Massive Attack feat. Tracey Thorn, Protection. Even before Thorn’s voice slides in, you’re already mesmerized and embraced by that beat, that echoey guitar, those perfectly chosen keyboard notes. And then she sings, and you sigh, with something like gratitude.
Tears for Fears, Listen. This may be a strange list for this band to be on, considering their reputation for angst, but aside from the nostalgic childhood associations, their music did have a redemptive, healing aspect to it. Listen is the quieter side of TFF: barely any words, mostly just interesting, enveloping synthesizer-sewn sonics and a certain contemplative mood. (See also: Pharaohs.)
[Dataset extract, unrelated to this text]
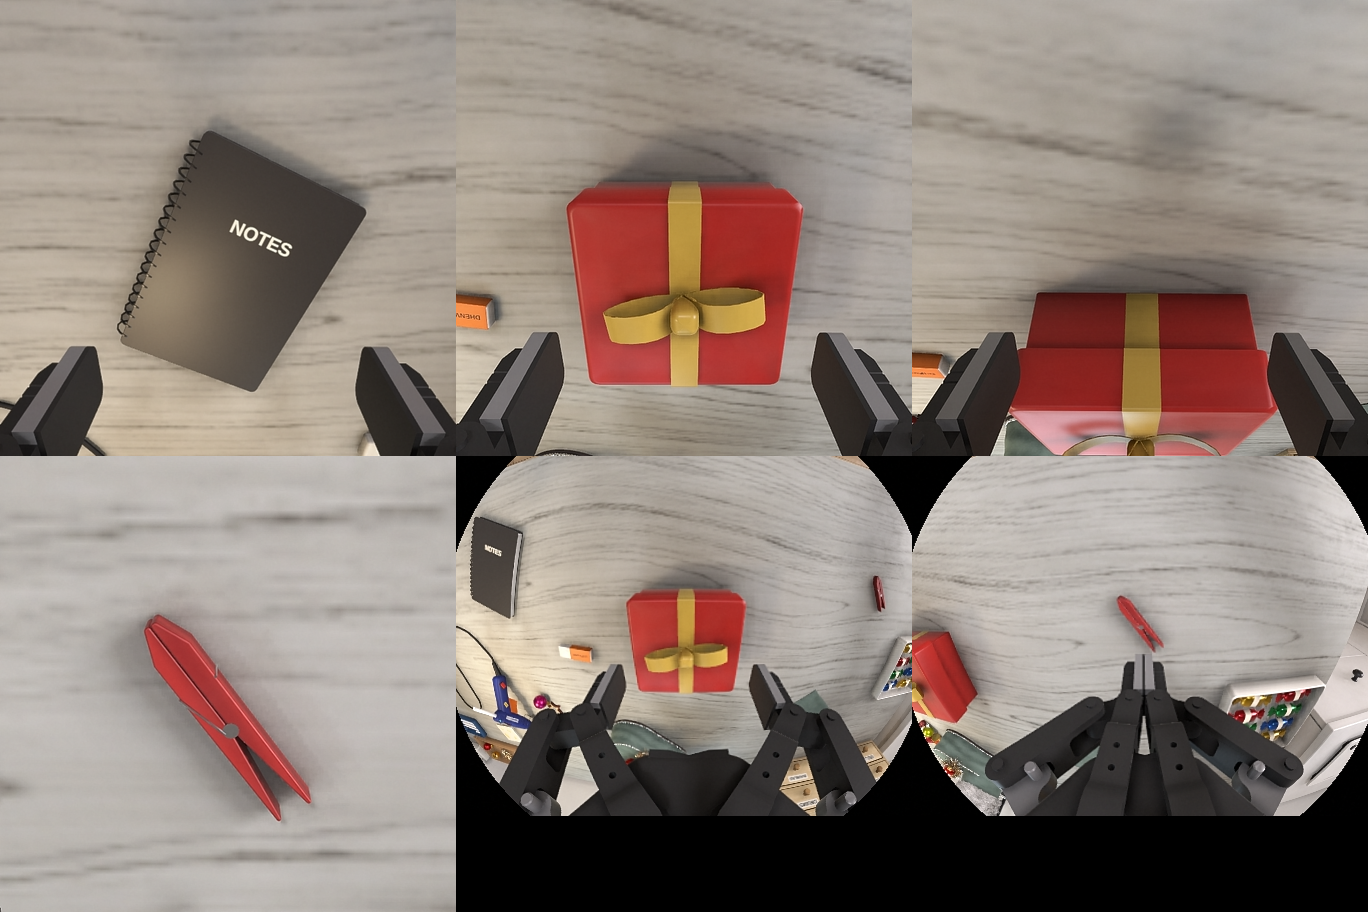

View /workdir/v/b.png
XTC, Wrapped in Grey. XTC could be very cynical and sarcastic and savage, but here they are at their optimistic Beatlesque best, without ever coming close to that line that marks cheesiness country. Awaken, you dreamers, indeed!
Beth Orton, Sweetest Decline. Lovely and lulling and wise. “What are regrets? They’re just lessons we haven’t learned yet.”
Paddy McAloon, I Trawl the Megahertz. Better known as the prodigiously talented singer/songwriter behind Prefab Sprout, McAloon delivers a 20-plus-minute epic here, with beguiling music and calm-spoken poetry. “I am telling myself the story of my life, stranger than song or fiction.” Beautiful and haunting and healing.